Wednesday, February 27, 2013

Business Gurus that failed at first

Business Gurus


These businessmen and the companies they founded are today known around the world, but as these stories show, their beginnings weren’t always smooth.



  1. Henry Ford:While Ford is today known for his innovative assembly line and American-made cars, he wasn’t an instant success. In fact, his early businesses failed and left him broke five time before he founded the successful Ford Motor Company.

  2. R. H. Macy: Most people are familiar with this large department store chain, but Macy didn’t always have it easy. Macy started seven failed business before finally hitting big with his store in New York City.

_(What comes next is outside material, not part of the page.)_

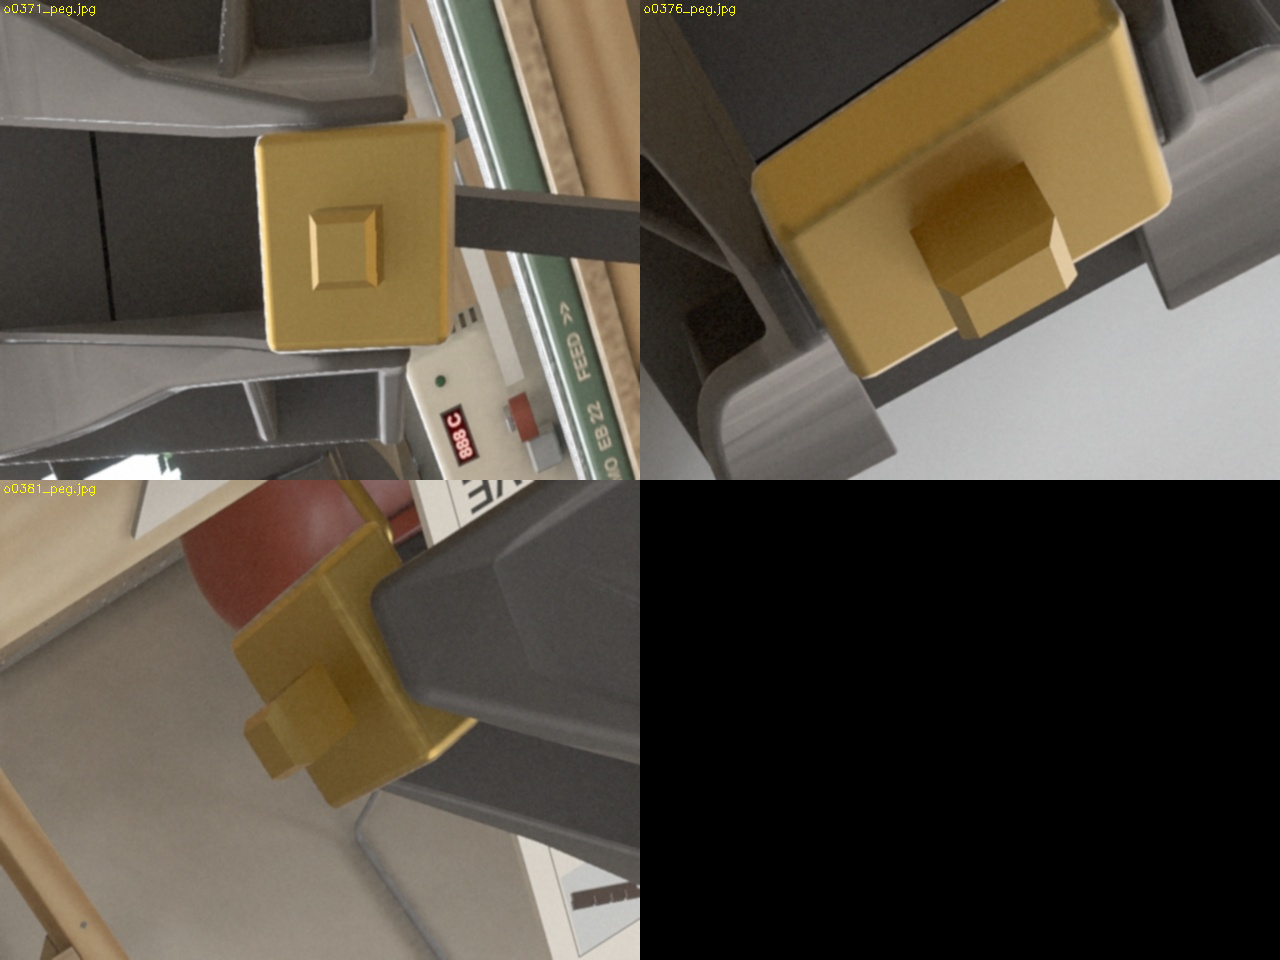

  3. F. W. Woolworth:Some may not know this name today, but Woolworth was once one of the biggest names in department stores in the U.S. Before starting his own business, young Woolworth worked at a dry goods store and was not allowed to wait on customers because his boss said he lacked the sense needed to do so.

  4. Soichiro Honda: The billion-dollar business that is Honda began with a series of failures and fortunate turns of luck. Honda was turned down by Toyota Motor Corporation for a job after interviewing for a job as an engineer, leaving him jobless for quite some time. He started making scooters of his own at home, and spurred on by his neighbors, finally started his own business.

  5. Akio Morita:You may not have heard of Morita but you’ve undoubtedly heard of his company, Sony. Sony’s first product was a rice cooker that unfortunately didn’t cook rice so much as burn it, selling less than 100 units. This first setback didn’t stop Morita and his partners as they pushed forward to create a multi-billion dollar company.

  6. Bill Gates:Gates didn’t seem like a shoe-in for success after dropping out of Harvard and starting a failed first business with Microsoft co-founder Paul Allen called Traf-O-Data. While this early idea didn’t work, Gates’ later work did, creating the global empire that is Microsoft.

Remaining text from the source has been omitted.